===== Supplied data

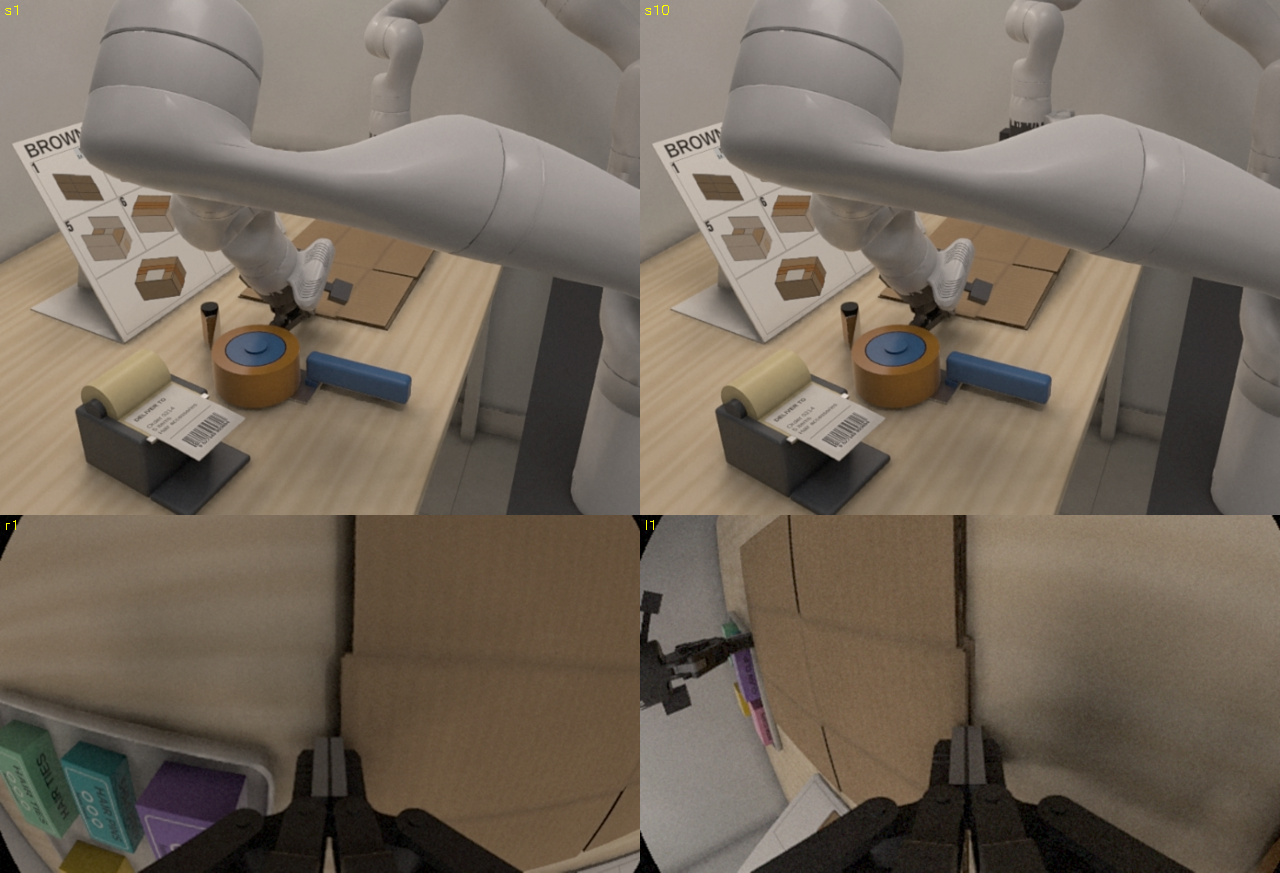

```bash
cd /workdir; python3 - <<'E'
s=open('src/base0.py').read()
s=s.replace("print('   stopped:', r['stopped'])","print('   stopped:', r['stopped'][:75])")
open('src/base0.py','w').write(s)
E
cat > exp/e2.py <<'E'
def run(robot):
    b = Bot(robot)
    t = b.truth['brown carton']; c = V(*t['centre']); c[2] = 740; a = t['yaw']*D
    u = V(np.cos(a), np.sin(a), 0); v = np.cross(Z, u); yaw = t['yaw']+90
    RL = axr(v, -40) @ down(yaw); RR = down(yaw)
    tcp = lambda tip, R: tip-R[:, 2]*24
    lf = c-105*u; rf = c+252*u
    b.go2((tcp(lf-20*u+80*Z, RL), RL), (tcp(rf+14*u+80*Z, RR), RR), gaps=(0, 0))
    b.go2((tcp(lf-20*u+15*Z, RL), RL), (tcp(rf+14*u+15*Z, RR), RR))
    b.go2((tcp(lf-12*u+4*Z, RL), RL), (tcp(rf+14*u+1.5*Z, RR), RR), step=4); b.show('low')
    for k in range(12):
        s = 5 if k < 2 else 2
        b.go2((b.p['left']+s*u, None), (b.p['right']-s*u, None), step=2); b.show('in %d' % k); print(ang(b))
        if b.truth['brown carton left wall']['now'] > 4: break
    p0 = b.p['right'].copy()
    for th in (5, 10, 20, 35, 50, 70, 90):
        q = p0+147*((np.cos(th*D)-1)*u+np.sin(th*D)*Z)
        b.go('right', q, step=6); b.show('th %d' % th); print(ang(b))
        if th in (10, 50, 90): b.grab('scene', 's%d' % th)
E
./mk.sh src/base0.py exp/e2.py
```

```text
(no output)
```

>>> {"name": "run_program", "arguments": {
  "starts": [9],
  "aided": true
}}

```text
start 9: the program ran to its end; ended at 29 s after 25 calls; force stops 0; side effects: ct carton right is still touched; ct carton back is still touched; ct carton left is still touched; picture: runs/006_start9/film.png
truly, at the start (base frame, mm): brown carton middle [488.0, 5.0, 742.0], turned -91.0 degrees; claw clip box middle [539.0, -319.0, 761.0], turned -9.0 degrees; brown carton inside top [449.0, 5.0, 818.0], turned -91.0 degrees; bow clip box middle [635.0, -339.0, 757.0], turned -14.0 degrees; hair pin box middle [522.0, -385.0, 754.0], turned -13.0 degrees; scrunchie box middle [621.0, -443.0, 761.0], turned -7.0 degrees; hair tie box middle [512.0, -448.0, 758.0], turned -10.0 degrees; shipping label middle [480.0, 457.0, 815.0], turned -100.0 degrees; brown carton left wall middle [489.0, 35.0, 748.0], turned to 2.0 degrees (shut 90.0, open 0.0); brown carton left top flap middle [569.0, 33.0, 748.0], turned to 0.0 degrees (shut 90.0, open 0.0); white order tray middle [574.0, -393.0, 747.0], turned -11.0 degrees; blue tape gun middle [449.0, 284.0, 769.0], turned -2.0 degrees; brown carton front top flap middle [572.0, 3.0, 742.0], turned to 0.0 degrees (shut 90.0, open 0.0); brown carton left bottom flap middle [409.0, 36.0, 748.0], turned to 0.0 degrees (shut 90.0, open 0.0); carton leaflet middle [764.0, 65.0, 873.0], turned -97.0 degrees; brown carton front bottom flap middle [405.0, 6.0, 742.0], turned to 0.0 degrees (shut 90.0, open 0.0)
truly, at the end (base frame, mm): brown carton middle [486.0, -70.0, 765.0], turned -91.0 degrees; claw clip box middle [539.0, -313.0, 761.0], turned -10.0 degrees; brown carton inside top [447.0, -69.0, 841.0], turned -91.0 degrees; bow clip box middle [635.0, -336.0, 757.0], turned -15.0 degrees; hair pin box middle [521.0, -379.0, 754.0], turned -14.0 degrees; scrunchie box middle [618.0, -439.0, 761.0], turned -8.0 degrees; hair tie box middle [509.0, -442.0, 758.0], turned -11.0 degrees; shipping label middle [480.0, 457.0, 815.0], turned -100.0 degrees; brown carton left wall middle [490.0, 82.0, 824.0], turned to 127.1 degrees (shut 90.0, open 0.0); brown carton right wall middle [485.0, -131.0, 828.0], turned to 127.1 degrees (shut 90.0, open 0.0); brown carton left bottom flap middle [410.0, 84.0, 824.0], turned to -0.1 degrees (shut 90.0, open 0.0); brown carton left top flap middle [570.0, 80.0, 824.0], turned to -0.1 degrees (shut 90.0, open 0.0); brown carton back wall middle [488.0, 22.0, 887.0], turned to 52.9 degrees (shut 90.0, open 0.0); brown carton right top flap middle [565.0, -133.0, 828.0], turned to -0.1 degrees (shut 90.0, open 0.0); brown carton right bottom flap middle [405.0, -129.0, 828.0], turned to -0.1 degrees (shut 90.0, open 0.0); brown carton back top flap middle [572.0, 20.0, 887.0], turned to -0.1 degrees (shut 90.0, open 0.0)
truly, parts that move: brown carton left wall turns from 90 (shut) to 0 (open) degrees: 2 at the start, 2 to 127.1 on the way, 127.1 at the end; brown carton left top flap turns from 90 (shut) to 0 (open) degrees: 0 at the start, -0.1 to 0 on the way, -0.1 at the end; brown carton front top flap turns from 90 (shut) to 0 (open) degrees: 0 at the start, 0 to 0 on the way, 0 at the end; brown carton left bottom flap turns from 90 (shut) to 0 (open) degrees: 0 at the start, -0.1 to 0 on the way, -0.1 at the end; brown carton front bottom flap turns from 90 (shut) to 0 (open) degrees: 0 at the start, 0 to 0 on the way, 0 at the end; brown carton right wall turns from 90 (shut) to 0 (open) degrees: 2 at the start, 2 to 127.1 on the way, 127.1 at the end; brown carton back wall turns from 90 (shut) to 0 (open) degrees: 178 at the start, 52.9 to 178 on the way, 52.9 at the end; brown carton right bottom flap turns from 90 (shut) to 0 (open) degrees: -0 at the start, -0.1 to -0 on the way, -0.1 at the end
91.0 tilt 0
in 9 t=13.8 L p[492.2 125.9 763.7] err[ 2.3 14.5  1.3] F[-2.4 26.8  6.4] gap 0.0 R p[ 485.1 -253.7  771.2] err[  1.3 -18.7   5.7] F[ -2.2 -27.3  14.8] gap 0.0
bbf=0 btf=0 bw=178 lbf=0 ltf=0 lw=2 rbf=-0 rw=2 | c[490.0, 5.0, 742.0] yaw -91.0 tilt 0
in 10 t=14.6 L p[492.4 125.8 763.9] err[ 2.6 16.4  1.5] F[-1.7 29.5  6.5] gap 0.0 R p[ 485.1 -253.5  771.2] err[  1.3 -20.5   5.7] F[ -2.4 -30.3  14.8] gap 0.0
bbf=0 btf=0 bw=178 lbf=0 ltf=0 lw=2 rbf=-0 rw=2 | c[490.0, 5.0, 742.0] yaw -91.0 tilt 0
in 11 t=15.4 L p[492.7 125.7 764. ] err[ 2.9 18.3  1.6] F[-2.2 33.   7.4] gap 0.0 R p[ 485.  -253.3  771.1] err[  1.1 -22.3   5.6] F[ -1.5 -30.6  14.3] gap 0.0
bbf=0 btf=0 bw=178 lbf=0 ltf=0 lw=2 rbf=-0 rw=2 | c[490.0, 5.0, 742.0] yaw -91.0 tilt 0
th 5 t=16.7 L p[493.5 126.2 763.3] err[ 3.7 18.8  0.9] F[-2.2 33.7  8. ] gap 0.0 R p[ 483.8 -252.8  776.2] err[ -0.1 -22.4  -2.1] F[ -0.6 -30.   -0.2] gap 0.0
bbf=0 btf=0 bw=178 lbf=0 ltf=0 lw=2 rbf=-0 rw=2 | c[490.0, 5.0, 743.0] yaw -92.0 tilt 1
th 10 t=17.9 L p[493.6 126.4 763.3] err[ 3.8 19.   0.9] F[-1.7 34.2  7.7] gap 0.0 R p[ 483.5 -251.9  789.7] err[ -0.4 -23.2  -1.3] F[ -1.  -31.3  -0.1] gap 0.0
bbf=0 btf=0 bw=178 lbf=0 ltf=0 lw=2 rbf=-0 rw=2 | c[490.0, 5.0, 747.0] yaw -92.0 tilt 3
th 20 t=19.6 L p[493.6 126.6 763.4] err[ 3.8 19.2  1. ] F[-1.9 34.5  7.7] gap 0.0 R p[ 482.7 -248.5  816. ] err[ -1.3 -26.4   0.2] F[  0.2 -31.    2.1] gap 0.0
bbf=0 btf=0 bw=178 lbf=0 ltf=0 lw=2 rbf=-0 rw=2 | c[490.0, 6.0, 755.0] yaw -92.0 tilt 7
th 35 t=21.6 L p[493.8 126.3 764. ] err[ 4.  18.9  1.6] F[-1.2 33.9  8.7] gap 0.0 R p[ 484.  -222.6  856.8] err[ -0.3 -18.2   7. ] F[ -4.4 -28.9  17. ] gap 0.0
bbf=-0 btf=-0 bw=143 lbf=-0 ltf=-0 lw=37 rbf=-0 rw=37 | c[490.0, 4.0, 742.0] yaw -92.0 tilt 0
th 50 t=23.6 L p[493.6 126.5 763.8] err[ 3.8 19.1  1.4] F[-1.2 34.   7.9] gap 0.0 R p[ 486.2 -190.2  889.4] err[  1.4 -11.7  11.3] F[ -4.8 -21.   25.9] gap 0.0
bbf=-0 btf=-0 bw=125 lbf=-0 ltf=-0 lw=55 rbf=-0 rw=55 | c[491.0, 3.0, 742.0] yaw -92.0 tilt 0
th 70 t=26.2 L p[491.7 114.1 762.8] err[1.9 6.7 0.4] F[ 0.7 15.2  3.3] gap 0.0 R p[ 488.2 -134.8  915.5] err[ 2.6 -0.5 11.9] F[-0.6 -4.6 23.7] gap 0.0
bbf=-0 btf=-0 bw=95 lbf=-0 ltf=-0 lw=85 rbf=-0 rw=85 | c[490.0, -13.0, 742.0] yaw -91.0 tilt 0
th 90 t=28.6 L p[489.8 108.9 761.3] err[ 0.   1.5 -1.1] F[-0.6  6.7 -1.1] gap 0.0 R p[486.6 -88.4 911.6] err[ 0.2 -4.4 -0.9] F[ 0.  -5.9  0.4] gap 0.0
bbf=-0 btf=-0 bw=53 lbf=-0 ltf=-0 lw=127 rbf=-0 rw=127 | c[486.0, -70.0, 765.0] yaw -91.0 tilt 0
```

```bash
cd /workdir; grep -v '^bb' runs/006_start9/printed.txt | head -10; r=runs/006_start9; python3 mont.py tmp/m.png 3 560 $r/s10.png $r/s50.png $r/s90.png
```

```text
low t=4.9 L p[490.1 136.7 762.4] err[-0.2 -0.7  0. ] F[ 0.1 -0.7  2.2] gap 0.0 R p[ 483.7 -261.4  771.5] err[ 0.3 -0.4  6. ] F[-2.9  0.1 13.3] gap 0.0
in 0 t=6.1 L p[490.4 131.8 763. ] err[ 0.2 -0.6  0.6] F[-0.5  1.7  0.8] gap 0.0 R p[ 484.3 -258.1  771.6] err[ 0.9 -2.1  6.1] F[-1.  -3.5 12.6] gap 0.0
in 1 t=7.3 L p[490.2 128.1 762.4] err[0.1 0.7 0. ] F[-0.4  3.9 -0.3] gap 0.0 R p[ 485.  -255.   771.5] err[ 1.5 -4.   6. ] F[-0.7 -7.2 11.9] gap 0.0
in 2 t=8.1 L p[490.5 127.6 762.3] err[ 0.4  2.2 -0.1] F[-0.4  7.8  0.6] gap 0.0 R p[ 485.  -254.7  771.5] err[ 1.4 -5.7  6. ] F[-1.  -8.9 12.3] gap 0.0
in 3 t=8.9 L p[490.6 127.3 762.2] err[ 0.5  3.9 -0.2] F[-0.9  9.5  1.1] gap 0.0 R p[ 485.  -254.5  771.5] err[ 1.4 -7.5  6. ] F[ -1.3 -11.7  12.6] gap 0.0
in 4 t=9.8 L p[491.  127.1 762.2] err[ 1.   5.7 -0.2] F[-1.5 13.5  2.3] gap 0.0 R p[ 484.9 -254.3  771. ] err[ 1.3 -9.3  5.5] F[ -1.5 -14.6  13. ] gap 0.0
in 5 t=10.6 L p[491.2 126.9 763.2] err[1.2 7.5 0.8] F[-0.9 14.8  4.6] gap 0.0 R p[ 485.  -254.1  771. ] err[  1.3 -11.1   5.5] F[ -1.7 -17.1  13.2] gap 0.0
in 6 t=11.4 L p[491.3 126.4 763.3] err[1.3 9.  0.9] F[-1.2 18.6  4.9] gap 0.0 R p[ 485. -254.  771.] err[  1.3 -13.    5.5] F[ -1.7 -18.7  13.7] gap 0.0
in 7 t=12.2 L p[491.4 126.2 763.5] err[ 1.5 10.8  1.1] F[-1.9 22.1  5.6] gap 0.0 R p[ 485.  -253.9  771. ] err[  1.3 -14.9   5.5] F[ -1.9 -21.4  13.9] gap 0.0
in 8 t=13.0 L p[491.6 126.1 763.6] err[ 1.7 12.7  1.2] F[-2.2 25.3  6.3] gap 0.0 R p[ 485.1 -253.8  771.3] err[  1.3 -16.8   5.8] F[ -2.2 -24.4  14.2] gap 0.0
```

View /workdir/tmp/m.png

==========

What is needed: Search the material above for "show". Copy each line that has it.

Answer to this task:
    b.go2((tcp(lf-12*u+4*Z, RL), RL), (tcp(rf+14*u+1.5*Z, RR), RR), step=4); b.show('low')
        b.go2((b.p['left']+s*u, None), (b.p['right']-s*u, None), step=2); b.show('in %d' % k); print(ang(b))
        b.go('right', q, step=6); b.show('th %d' % th); print(ang(b))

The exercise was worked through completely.